Finally, assume that C's agent can observe V according to the conditional policies definition (and also the definition from subsets). We will show that C≃C1&…&Cn, where Ci=AssumeSi(C).
We have C1&…&Cn=(An,E1⊔⋯⊔En,⋆), where Ci=(A,Ei,⋅i), and ⋆ is given by (a1,…,an)⋆e=ai⋅e, where e∈Ei.
First observe that for every e∈E, there is a unique i∈{1,…,n} such that e∈Ei. This is because there exists an a0∈A, and from the definition from subsets, C's agent can observe each Si, and so given an e∈E, if a0⋅e∈Si, it must be the case that for all a∈A, a⋅e∈Si. Thus, we have that that E=E1⊔⋯⊔En.

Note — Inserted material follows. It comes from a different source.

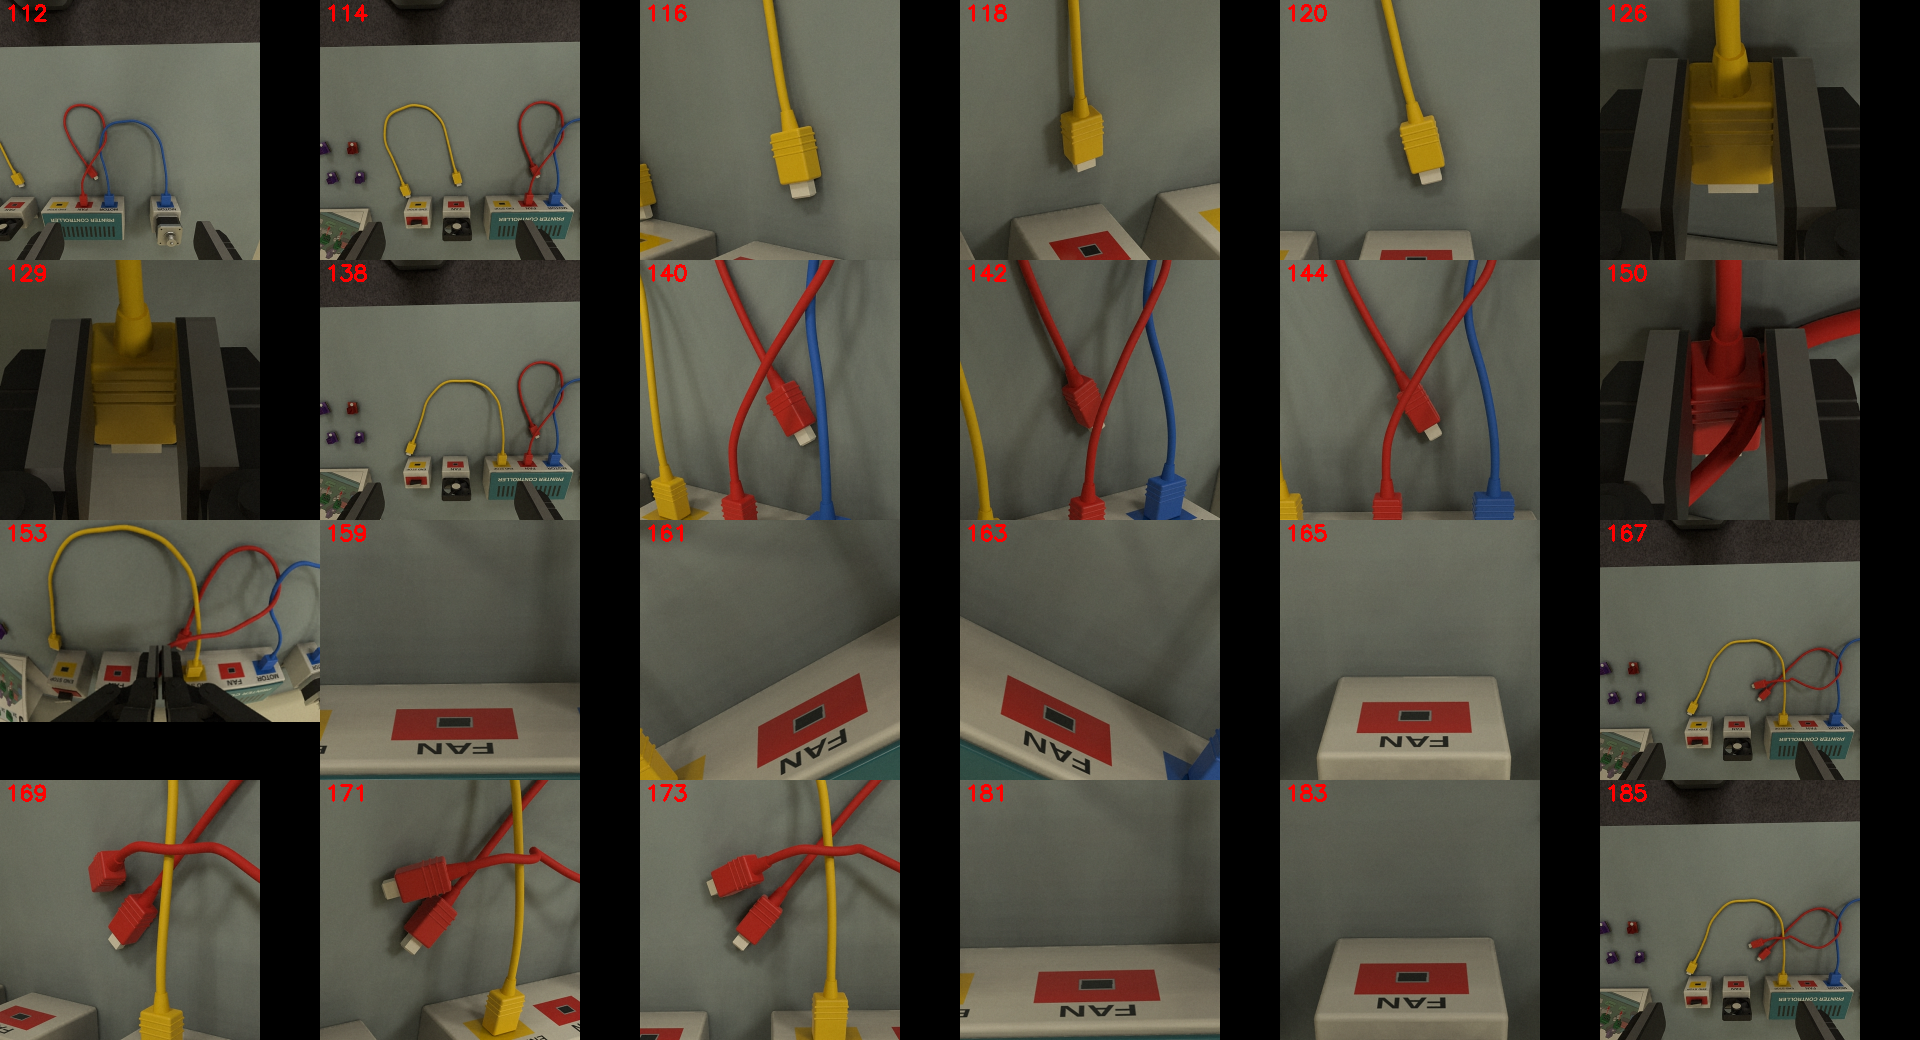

We construct (g0,h0):(An,E,⋆)→C and (g1,h1):C→(An,E,⋆) which compose to something homotopic to the identity in each order. Let g1:A→An be the diagonal, given by g1(a)=(a,…,a). Let h0 and h1 be the identity on E. Let g0 be given by g0(a1,…,an)=af, where f:V→A is given by f(Si)=ai, and af satisfies f(v(af⋅e))⋅e=af⋅e for all e∈E, which is possible by the conditional policies definition.
To see that (g1,h1) is a morphism, observe that for all a∈A and e∈E,
g1(a)⋆e=(a,…,a)⋆e=a⋅e=a⋅h1(e).To see that (g0,h0) is a morphism, observe that for all (a1,…,an)∈A, and e∈E, if we let f:V→A be given by f(Si)=ai, we have
g0(a1,…,an)⋅e=f(v(g0(a1,…,an)⋅e))⋅e=f(Si)⋅e=ai⋅e=(a1,…,an)⋆e=(a1,…,an)⋆h0(e),where i is such that e∈Ei. The fact that (g0,h0) and (g1,h1) compose to something homotopic to the identity in both orders follows from the fact that h0∘h1 and h1∘h0 are the identity on E. Thus, C≃AssumeS1(C)&…&AssumeSn(C), and so V is observable in C according to the assuming definition. □
3.1. Example
Let C0 be defined as in the previous examples, with R={ur,nr} and S={us,ns}. By the assuming definition, there exist two frames
C1=AssumeR(C0)= run(urnr)
and
C2=AssumeS(C0)= sun(usns)
such that C0≃C1&C2.
This example both illustrates the idea behind the additive definitions, and shows the construction used in the assuming definition. This is also the same example we provided to illustrate products of Cartesian frames in "Additive Operations on Cartesian Frames."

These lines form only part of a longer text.